3.7. Access Control Examples
The access control facility provided by the access directive is quite powerful. This section shows some examples of it's use. First, some simple examples:
access to * by * read |
This access directive grants read access to everyone.
The following example shows the use of a regular expression to select the entries by DN in two access directives where ordering is significant.
access to dn=".*, o=U of M, c=US" by * search access to dn=".*, c=US" by * read |
Read access is granted to entries under the c=US subtree, except for those entries under the "o=U of M, c=US" subtree, to which search access is granted. No access is granted to c=US as neither access directive matches this DN.If the order of these access directives was reversed, the U-M-specific directive would never be matched, since all U-M entries are also c=US entries.
Another way to implement the same access controls is:
access to dn.children="dc=example,dc=com" by * search access to dn.children="dc=com" by * read |
Read access is granted to entries under the dc=com subtree, except for those entries under the dc=example,dc=com subtree, to which search access is granted. No access is granted to dc=com as neither access directive matches this DN. If the order of these access directives was reversed, the trailing directive would never be reached, since all entries under dc=example,dc=com are also under dc=com entries.
Note: Also note that if no access to directive or no "by <who>" clause matches, access is denied. That is, every access to directive ends with an implicit by * none clause and every access list ends with an implicit access to * by * none directive.
The next example again shows the importance of ordering, both of the access directives and the "by <who>" clauses. It also shows the use of an attribute selector to grant access to a specific attribute and various <who> selectors.
access to dn.subtree="dc=example,dc=com" attr=homePhone by self write by dn.children=dc=example,dc=com" search by peername=IP:10\..+ read access to dn.subtree="dc=example,dc=com" by self write by dn.children="dc=example,dc=com" search by anonymous auth |
This example applies to entries in the "dc=example,dc=com" subtree.
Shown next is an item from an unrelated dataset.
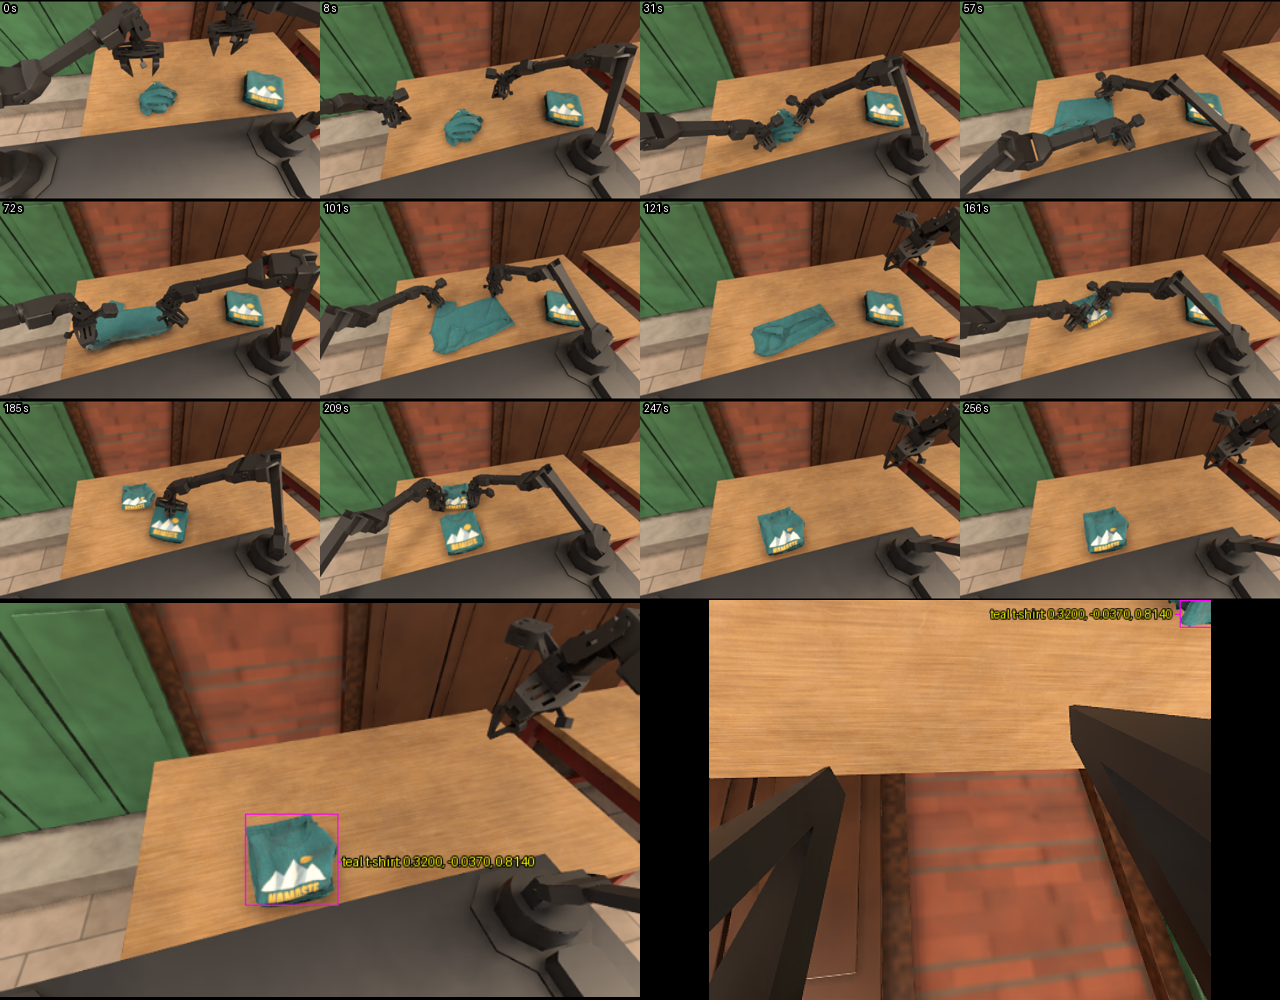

To all attributes except homePhone, an entry can write to itself, entries under example.com entries can search by them, anybody else has no access (implicit by * none) excepting for authentication/authorization (which is always done anonymously). The homePhone attribute is writable by the entry, searchable by entries under example.com, readable by clients connecting from network 10, and otherwise not readable (implicit by * none). All other access is denied by the implicit access to * by * none.
Sometimes it is useful to permit a particular DN to add or remove itself from an attribute. For example, if you would like to create a group and allow people to add and remove only their own DN from the member attribute, you could accomplish it with an access directive like this:
access to attr=member,entry by dnattr=member selfwrite |
The dnattr <who> selector says that the access applies to entries listed in the member attribute. The selfwrite access selector says that such members can only add or delete their own DN from the attribute, not other values. The addition of the entry attribute is required because access to the entry is required to access any of the entry's attributes.